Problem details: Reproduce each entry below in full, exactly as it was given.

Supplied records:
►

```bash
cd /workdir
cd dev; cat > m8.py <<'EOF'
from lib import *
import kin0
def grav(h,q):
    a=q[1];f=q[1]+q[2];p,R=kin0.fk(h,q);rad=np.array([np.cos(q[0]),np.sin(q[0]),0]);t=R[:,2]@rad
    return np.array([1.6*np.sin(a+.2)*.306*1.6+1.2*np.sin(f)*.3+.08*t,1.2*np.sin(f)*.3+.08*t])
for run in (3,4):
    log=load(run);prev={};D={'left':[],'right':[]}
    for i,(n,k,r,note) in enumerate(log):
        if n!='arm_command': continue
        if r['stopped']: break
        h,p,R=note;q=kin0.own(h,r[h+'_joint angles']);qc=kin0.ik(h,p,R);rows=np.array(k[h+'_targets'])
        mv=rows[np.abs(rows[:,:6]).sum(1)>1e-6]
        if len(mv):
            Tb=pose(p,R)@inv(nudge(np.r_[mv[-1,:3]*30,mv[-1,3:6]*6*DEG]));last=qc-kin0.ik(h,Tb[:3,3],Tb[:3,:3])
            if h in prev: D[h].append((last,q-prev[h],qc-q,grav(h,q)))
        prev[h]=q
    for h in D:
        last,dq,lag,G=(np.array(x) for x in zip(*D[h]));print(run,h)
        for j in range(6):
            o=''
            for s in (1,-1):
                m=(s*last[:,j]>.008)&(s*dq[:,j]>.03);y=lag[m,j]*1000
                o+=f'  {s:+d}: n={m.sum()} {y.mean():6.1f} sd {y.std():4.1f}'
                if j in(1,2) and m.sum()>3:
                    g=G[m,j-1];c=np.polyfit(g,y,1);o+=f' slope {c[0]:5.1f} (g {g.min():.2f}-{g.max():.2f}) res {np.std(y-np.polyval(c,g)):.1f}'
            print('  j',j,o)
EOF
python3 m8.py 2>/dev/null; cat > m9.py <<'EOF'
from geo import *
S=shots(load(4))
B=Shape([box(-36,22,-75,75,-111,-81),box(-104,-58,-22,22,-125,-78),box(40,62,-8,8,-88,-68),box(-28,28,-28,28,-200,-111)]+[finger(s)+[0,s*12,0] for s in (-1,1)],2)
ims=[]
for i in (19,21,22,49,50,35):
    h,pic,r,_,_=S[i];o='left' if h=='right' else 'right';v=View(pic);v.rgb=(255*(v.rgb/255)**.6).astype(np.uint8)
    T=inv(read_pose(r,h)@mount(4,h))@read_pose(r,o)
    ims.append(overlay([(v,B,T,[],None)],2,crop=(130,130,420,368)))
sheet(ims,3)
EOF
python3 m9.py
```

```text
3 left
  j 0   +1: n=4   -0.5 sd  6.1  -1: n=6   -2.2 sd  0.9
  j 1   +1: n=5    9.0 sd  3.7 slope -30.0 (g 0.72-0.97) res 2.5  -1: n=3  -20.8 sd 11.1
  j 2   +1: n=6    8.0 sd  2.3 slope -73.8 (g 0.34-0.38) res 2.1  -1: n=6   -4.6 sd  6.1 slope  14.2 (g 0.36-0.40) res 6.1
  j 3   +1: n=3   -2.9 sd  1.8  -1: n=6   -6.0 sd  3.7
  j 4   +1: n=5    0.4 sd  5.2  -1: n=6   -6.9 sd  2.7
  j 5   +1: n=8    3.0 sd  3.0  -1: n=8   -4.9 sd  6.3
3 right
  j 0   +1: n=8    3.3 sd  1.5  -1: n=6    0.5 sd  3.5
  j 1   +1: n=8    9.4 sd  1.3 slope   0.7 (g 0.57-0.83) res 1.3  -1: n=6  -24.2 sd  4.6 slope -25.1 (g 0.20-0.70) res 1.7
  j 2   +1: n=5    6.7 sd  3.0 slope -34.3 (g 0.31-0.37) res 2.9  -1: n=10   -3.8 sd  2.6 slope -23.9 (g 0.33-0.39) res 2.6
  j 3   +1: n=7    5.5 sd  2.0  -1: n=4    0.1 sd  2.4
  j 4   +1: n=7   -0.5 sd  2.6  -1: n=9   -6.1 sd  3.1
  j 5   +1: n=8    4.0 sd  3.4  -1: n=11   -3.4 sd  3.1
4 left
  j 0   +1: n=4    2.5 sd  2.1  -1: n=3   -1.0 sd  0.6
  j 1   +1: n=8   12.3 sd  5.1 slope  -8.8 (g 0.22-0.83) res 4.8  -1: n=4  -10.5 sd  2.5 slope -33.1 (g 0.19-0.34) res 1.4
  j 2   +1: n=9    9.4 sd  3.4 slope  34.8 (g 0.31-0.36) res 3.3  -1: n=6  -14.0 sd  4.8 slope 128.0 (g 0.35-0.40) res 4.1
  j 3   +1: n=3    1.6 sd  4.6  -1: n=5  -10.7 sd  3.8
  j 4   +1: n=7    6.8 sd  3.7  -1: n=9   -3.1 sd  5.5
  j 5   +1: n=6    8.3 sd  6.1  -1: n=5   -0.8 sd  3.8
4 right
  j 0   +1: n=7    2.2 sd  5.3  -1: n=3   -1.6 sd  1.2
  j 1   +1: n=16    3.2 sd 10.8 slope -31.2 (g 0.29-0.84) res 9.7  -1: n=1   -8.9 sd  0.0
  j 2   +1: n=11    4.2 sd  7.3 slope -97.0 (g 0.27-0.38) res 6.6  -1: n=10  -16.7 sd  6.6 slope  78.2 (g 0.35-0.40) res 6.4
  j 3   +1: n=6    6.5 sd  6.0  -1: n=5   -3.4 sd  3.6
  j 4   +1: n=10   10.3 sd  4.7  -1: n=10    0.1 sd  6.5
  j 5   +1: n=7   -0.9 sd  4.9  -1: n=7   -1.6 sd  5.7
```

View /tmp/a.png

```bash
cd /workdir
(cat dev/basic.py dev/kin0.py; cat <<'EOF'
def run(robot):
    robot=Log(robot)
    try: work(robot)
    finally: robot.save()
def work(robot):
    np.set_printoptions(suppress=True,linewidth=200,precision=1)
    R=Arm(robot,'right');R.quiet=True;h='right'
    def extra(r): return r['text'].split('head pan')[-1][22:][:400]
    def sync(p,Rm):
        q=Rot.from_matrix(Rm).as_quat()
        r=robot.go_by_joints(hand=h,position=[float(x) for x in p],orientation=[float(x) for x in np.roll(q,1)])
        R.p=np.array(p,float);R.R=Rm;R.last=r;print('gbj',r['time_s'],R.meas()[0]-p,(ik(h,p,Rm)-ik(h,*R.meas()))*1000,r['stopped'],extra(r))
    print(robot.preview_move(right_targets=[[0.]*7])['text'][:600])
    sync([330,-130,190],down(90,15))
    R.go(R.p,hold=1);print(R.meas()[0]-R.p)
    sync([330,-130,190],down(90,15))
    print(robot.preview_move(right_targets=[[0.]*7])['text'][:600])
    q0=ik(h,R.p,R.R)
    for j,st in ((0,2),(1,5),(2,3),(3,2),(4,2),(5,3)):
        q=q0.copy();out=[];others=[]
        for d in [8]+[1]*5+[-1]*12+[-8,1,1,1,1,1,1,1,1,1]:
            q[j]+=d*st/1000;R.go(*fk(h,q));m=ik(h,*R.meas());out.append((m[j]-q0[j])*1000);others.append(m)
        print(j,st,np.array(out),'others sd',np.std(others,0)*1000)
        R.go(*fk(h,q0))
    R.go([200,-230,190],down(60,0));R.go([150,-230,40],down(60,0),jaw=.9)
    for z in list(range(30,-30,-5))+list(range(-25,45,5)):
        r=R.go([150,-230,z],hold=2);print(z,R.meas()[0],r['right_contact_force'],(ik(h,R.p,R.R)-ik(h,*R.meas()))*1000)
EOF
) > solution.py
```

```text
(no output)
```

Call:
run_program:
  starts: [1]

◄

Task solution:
```bash
cd /workdir
cd dev; cat > m8.py <<'EOF'
from lib import *
import kin0
def grav(h,q):
    a=q[1];f=q[1]+q[2];p,R=kin0.fk(h,q);rad=np.array([np.cos(q[0]),np.sin(q[0]),0]);t=R[:,2]@rad
    return np.array([1.6*np.sin(a+.2)*.306*1.6+1.2*np.sin(f)*.3+.08*t,1.2*np.sin(f)*.3+.08*t])
for run in (3,4):
    log=load(run);prev={};D={'left':[],'right':[]}
    for i,(n,k,r,note) in enumerate(log):
        if n!='arm_command': continue
        if r['stopped']: break
        h,p,R=note;q=kin0.own(h,r[h+'_joint angles']);qc=kin0.ik(h,p,R);rows=np.array(k[h+'_targets'])
        mv=rows[np.abs(rows[:,:6]).sum(1)>1e-6]
        if len(mv):
            Tb=pose(p,R)@inv(nudge(np.r_[mv[-1,:3]*30,mv[-1,3:6]*6*DEG]));last=qc-kin0.ik(h,Tb[:3,3],Tb[:3,:3])
            if h in prev: D[h].append((last,q-prev[h],qc-q,grav(h,q)))
        prev[h]=q
    for h in D:
        last,dq,lag,G=(np.array(x) for x in zip(*D[h]));print(run,h)
        for j in range(6):
            o=''
            for s in (1,-1):
                m=(s*last[:,j]>.008)&(s*dq[:,j]>.03);y=lag[m,j]*1000
                o+=f'  {s:+d}: n={m.sum()} {y.mean():6.1f} sd {y.std():4.1f}'
                if j in(1,2) and m.sum()>3:
                    g=G[m,j-1];c=np.polyfit(g,y,1);o+=f' slope {c[0]:5.1f} (g {g.min():.2f}-{g.max():.2f}) res {np.std(y-np.polyval(c,g)):.1f}'
            print('  j',j,o)
EOF
python3 m8.py 2>/dev/null; cat > m9.py <<'EOF'
from geo import *
S=shots(load(4))
B=Shape([box(-36,22,-75,75,-111,-81),box(-104,-58,-22,22,-125,-78),box(40,62,-8,8,-88,-68),box(-28,28,-28,28,-200,-111)]+[finger(s)+[0,s*12,0] for s in (-1,1)],2)
ims=[]
for i in (19,21,22,49,50,35):
    h,pic,r,_,_=S[i];o='left' if h=='right' else 'right';v=View(pic);v.rgb=(255*(v.rgb/255)**.6).astype(np.uint8)
    T=inv(read_pose(r,h)@mount(4,h))@read_pose(r,o)
    ims.append(overlay([(v,B,T,[],None)],2,crop=(130,130,420,368)))
sheet(ims,3)
EOF
python3 m9.py
```

```text
3 left
  j 0   +1: n=4   -0.5 sd  6.1  -1: n=6   -2.2 sd  0.9
  j 1   +1: n=5    9.0 sd  3.7 slope -30.0 (g 0.72-0.97) res 2.5  -1: n=3  -20.8 sd 11.1
  j 2   +1: n=6    8.0 sd  2.3 slope -73.8 (g 0.34-0.38) res 2.1  -1: n=6   -4.6 sd  6.1 slope  14.2 (g 0.36-0.40) res 6.1
  j 3   +1: n=3   -2.9 sd  1.8  -1: n=6   -6.0 sd  3.7
  j 4   +1: n=5    0.4 sd  5.2  -1: n=6   -6.9 sd  2.7
  j 5   +1: n=8    3.0 sd  3.0  -1: n=8   -4.9 sd  6.3
3 right
  j 0   +1: n=8    3.3 sd  1.5  -1: n=6    0.5 sd  3.5
  j 1   +1: n=8    9.4 sd  1.3 slope   0.7 (g 0.57-0.83) res 1.3  -1: n=6  -24.2 sd  4.6 slope -25.1 (g 0.20-0.70) res 1.7
  j 2   +1: n=5    6.7 sd  3.0 slope -34.3 (g 0.31-0.37) res 2.9  -1: n=10   -3.8 sd  2.6 slope -23.9 (g 0.33-0.39) res 2.6
  j 3   +1: n=7    5.5 sd  2.0  -1: n=4    0.1 sd  2.4
  j 4   +1: n=7   -0.5 sd  2.6  -1: n=9   -6.1 sd  3.1
  j 5   +1: n=8    4.0 sd  3.4  -1: n=11   -3.4 sd  3.1
4 left
  j 0   +1: n=4    2.5 sd  2.1  -1: n=3   -1.0 sd  0.6
  j 1   +1: n=8   12.3 sd  5.1 slope  -8.8 (g 0.22-0.83) res 4.8  -1: n=4  -10.5 sd  2.5 slope -33.1 (g 0.19-0.34) res 1.4
  j 2   +1: n=9    9.4 sd  3.4 slope  34.8 (g 0.31-0.36) res 3.3  -1: n=6  -14.0 sd  4.8 slope 128.0 (g 0.35-0.40) res 4.1
  j 3   +1: n=3    1.6 sd  4.6  -1: n=5  -10.7 sd  3.8
  j 4   +1: n=7    6.8 sd  3.7  -1: n=9   -3.1 sd  5.5
  j 5   +1: n=6    8.3 sd  6.1  -1: n=5   -0.8 sd  3.8
4 right
  j 0   +1: n=7    2.2 sd  5.3  -1: n=3   -1.6 sd  1.2
  j 1   +1: n=16    3.2 sd 10.8 slope -31.2 (g 0.29-0.84) res 9.7  -1: n=1   -8.9 sd  0.0
  j 2   +1: n=11    4.2 sd  7.3 slope -97.0 (g 0.27-0.38) res 6.6  -1: n=10  -16.7 sd  6.6 slope  78.2 (g 0.35-0.40) res 6.4
  j 3   +1: n=6    6.5 sd  6.0  -1: n=5   -3.4 sd  3.6
  j 4   +1: n=10   10.3 sd  4.7  -1: n=10    0.1 sd  6.5
  j 5   +1: n=7   -0.9 sd  4.9  -1: n=7   -1.6 sd  5.7
```

View /tmp/a.png

```bash
cd /workdir
(cat dev/basic.py dev/kin0.py; cat <<'EOF'
def run(robot):
    robot=Log(robot)
    try: work(robot)
    finally: robot.save()
def work(robot):
    np.set_printoptions(suppress=True,linewidth=200,precision=1)
    R=Arm(robot,'right');R.quiet=True;h='right'
    def extra(r): return r['text'].split('head pan')[-1][22:][:400]
    def sync(p,Rm):
        q=Rot.from_matrix(Rm).as_quat()
        r=robot.go_by_joints(hand=h,position=[float(x) for x in p],orientation=[float(x) for x in np.roll(q,1)])
        R.p=np.array(p,float);R.R=Rm;R.last=r;print('gbj',r['time_s'],R.meas()[0]-p,(ik(h,p,Rm)-ik(h,*R.meas()))*1000,r['stopped'],extra(r))
    print(robot.preview_move(right_targets=[[0.]*7])['text'][:600])
    sync([330,-130,190],down(90,15))
    R.go(R.p,hold=1);print(R.meas()[0]-R.p)
    sync([330,-130,190],down(90,15))
    print(robot.preview_move(right_targets=[[0.]*7])['text'][:600])
    q0=ik(h,R.p,R.R)
    for j,st in ((0,2),(1,5),(2,3),(3,2),(4,2),(5,3)):
        q=q0.copy();out=[];others=[]
        for d in [8]+[1]*5+[-1]*12+[-8,1,1,1,1,1,1,1,1,1]:
            q[j]+=d*st/1000;R.go(*fk(h,q));m=ik(h,*R.meas());out.append((m[j]-q0[j])*1000);others.append(m)
        print(j,st,np.array(out),'others sd',np.std(others,0)*1000)
        R.go(*fk(h,q0))
    R.go([200,-230,190],down(60,0));R.go([150,-230,40],down(60,0),jaw=.9)
    for z in list(range(30,-30,-5))+list(range(-25,45,5)):
        r=R.go([150,-230,z],hold=2);print(z,R.meas()[0],r['right_contact_force'],(ik(h,R.p,R.R)-ik(h,*R.meas()))*1000)
EOF
) > solution.py
```

```text
(no output)
```

Call:
run_program:
  starts: [1]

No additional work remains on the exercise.